D’ailleurs, il croit que le problème de la ligne de parti trop rigide est renforcé par les journalistes, lorsqu’ils font une nouvelle aussitôt que le message d’un député n’est pas exactement au diapason avec celui de son chef, par exemple.

«Ça se transforme en gestion de crise au sein du parti. Et quand ça arrive, il ne peut pas en ressortir quelque chose de bon parce que ce que le parti cherche à faire, c'est colmater la brèche puis s'assurer que le message soit uniforme», explique-t-il en entrevue.

«Il y a encore de bonnes choses qui se font en politique»

Face à des constats aussi sévères sur notre système, n’y a-t-il pas un risque de tomber dans le cynisme?

«Ma prétention, c'est que de ne pas nommer les choses constitue un danger beaucoup plus grand que de les nommer pour que les gens sachent d'où vient leur insatisfaction», soutient-il.

Mais le livre d'Alexandre Duval n’est pas seulement un diagnostic critique des symptômes qui mettent à mal notre démocratie; il propose aussi plusieurs pistes de solutions: une couverture médiatique plus axée sur les enjeux de fond; plus de transparence des organismes publics; des mandats plus longs pour les députés (pour limiter l’effet de la campagne permanente); la possibilité de révoquer les élus; réformer le mode de scrutin; assouplir la ligne de parti.

Mais l’auteur ne jette pas la pierre aux élus – qui bien souvent, sont là pour les bonnes raisons, dit-il.

«Je ne suis pas de ceux qui pensent qu’il faut jeter le bébé avec l’eau du bain.
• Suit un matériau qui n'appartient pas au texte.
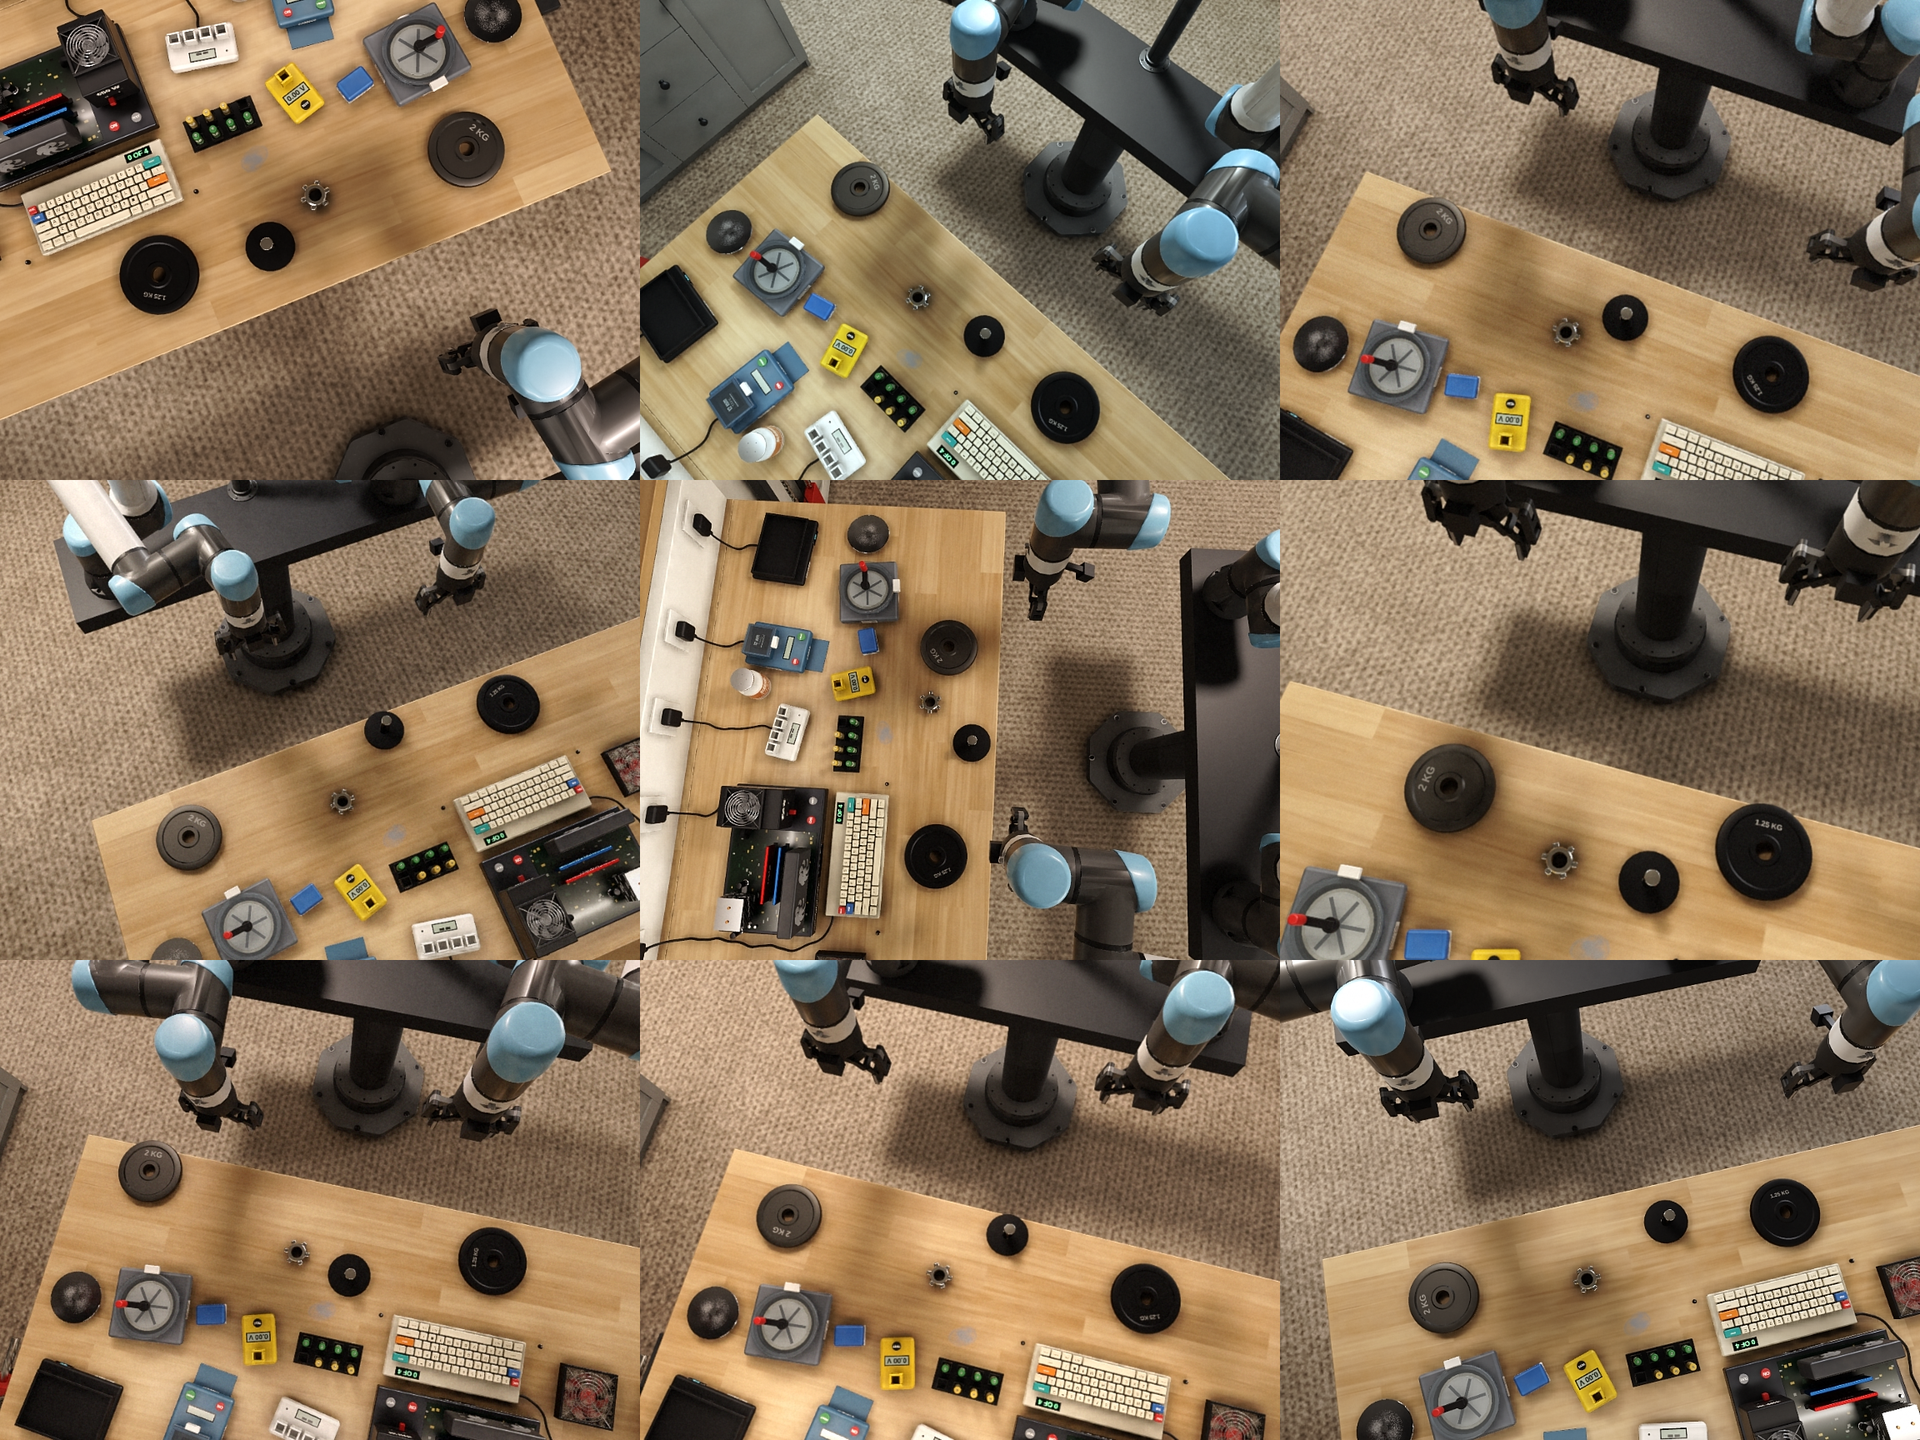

Notre système politique parvient encore à livrer des résultats intéressants, à provoquer du changement positif pour le plus grand nombre au sein de la société. Il y a encore de bonnes choses qui se font en politique», conclut-il lors de l’entrevue.

***

Alexandre Duval, Obsession: élections!: comment l'électoralisme affaiblit nos démocraties, Somme toute, 328 pages.